Thursday, June 08, 2017

Beauty and Participation

While reading, last week, I came across an off-hand reference to Giant's Causeway - the unique and incredibly beautiful geologic formation on the north coast of Ireland. Just the name brought back a flood of memories, but more than that, an intense desire to experience the location once again - not for any specific purpose, but just to be in the presence of such peace and beauty one more time.

I've been a lot of places in the US, but I'm not otherwise well-traveled. I've left the continent only twice, but in both instances discovered one of these places of refuge. The Causeway in Northern Ireland and an ordinary, non-descript public beach on the Big Island of Hawaii. I'm not one for sun or sand, necessarily, but this beach was tree-covered and sheltered - as much as I have a long list of international locales I'd love to see, I might want to return and just sit on this beach more than any of them.

Previously, those feeling have not been associated with the places in which I experience them; they've felt more like participation is some larger truth. I've got profound memories of rightness sitting on a rock, near the top of Mt. Elbert, in Colorado, watching the morning fog stream up from the valley into the sky at almost impossible speeds; the same feeling in a similar spot on Mt. Katahdin, in Maine, viewing the vastness of untouched wilderness comprised of nothing but trees and lakes, the bright sun magnifying the colors and reflections. But those are simply places connected to connection; it doesn't feel like the places themselves are part of it.

I love those moments because they remind me of my insignificance and that is unbelievably comforting. All of my anxieties and stress melts away in the wild as I'm reminded that this vast, complex, unfathomable universe does not in any way require my participation. It puts things in perspective. I also enjoy the realization that such profound beauty - an experience, a reality beyond just the physical attributes of location and composition - is literally impossible without my participation. No one will see or experience exactly what I see or experience. That's also comforting.

So many things I do I do just to check them off the list. I've been to the highest point in 31 states now, but they're not all magical - most are pretty formal. That doesn't make those experiences less valuable, just different. Unless there's some real (likely unrelated reason), I probably won't go to most of them every again. I don't tend to read books a second time, even if they are profound or enjoyable or profoundly enjoyable, because there are always other interesting books to read.

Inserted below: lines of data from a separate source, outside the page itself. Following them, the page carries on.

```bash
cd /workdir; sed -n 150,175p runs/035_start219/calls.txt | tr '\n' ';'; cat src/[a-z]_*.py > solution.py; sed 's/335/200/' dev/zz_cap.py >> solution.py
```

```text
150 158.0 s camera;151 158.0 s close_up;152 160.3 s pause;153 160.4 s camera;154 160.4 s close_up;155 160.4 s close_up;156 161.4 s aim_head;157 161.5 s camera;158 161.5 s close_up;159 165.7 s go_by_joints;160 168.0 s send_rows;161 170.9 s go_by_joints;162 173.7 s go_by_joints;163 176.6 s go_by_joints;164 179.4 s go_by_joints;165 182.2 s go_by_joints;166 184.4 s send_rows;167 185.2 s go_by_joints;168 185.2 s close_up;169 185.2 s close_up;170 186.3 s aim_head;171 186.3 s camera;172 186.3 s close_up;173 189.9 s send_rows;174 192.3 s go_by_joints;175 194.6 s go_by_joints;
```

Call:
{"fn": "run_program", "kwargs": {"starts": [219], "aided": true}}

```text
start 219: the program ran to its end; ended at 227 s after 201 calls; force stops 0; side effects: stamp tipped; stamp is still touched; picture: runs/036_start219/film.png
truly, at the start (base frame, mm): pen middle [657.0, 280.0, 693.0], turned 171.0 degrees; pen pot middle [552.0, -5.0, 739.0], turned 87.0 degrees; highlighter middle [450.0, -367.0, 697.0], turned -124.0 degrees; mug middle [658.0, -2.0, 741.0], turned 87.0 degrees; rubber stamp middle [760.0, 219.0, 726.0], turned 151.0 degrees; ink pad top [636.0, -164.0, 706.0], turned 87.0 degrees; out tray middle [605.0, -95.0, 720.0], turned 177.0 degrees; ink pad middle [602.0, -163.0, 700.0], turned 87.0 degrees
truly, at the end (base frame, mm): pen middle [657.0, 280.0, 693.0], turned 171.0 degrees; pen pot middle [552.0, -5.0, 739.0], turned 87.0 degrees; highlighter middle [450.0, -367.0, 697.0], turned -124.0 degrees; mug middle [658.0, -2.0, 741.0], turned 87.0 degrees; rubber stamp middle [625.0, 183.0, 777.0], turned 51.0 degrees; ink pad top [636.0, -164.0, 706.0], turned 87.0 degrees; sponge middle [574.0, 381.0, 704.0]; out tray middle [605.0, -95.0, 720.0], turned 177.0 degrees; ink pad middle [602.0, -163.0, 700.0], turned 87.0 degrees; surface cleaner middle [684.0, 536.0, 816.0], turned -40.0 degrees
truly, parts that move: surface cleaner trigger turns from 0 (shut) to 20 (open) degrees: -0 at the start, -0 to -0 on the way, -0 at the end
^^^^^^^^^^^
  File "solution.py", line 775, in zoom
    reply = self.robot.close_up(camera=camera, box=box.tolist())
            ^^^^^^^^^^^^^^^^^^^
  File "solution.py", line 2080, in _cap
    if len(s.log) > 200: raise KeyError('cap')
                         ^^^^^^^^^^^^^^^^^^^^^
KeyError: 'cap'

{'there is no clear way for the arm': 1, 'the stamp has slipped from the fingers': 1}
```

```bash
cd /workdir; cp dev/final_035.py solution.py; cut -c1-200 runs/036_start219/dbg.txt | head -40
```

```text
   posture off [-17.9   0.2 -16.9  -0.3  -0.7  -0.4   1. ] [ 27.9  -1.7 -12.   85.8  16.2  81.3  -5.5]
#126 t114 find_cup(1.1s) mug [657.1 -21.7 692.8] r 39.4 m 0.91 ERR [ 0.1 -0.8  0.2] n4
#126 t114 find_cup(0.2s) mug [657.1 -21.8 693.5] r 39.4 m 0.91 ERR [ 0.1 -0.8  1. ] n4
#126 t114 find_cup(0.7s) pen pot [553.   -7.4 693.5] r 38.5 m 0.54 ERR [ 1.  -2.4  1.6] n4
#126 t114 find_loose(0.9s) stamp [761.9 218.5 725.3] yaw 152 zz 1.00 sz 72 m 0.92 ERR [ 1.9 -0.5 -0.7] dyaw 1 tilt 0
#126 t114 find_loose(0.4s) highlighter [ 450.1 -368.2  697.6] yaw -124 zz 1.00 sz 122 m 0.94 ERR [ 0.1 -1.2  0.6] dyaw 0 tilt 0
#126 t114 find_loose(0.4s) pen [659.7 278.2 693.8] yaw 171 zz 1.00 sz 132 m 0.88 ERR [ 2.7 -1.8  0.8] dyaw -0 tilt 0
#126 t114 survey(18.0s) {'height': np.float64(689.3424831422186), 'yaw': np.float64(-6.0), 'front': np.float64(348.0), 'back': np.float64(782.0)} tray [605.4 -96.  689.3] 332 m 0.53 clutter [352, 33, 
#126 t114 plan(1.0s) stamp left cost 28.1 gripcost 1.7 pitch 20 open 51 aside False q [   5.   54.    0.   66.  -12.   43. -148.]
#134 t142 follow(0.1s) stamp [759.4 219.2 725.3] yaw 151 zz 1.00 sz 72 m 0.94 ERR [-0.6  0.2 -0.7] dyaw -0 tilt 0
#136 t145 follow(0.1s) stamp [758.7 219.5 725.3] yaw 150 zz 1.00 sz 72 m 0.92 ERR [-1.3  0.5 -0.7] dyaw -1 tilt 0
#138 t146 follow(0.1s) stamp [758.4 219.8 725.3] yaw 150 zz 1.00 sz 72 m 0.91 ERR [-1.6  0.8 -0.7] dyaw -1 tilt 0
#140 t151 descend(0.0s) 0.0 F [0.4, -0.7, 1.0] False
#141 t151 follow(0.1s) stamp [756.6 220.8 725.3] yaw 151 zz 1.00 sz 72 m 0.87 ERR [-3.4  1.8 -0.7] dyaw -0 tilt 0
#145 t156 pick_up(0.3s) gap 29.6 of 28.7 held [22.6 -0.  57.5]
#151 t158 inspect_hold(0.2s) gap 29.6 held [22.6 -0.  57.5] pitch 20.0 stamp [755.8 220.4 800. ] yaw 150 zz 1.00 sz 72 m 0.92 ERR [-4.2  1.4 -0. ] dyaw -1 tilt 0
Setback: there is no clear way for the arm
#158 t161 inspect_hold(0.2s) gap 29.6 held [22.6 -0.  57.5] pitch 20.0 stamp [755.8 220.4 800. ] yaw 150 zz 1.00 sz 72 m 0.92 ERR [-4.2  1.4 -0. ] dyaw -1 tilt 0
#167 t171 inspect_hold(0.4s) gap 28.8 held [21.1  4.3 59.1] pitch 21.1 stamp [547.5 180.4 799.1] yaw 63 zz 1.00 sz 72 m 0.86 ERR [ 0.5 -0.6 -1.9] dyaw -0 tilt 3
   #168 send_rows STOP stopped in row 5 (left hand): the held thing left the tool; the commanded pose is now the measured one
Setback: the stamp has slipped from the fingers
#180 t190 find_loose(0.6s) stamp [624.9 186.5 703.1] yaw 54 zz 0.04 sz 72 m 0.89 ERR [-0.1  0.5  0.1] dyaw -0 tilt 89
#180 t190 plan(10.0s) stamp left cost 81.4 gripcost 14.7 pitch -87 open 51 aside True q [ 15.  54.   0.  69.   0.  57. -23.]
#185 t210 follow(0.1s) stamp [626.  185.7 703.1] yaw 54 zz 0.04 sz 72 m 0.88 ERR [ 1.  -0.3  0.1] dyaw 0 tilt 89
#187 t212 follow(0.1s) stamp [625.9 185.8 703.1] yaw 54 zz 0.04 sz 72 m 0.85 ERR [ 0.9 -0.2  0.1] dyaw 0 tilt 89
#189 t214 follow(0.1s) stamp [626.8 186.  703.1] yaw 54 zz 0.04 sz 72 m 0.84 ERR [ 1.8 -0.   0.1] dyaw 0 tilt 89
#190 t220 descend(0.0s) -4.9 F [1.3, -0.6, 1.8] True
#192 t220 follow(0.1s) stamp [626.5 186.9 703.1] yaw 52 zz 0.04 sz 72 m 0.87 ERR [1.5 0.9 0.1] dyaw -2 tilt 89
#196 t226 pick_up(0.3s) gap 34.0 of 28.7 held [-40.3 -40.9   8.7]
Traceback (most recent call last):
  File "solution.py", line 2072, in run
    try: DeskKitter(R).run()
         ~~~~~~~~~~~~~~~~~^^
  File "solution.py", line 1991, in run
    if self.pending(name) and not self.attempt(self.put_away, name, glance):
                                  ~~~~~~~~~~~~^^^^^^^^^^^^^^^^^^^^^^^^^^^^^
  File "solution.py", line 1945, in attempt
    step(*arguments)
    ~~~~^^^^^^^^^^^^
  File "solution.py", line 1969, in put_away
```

Maybe it's because those two locations are so disconnected from my normal life - they are exotic in that they're far away from any place I ever reasonably expect to be. Perhaps they're special because they aren't places I ever planned to be. I was in Ireland for a work conference on ministry in places of conflict - our retreat center was rural and remote, but most of our time had been in the city. We took an afternoon whirlwind tour of the coast and snuck into the Causeway just before it closed. The beach was my wife's idea - the beach is always my wife's idea - I've never seen a beach I've particularly liked or disliked in any way save that one.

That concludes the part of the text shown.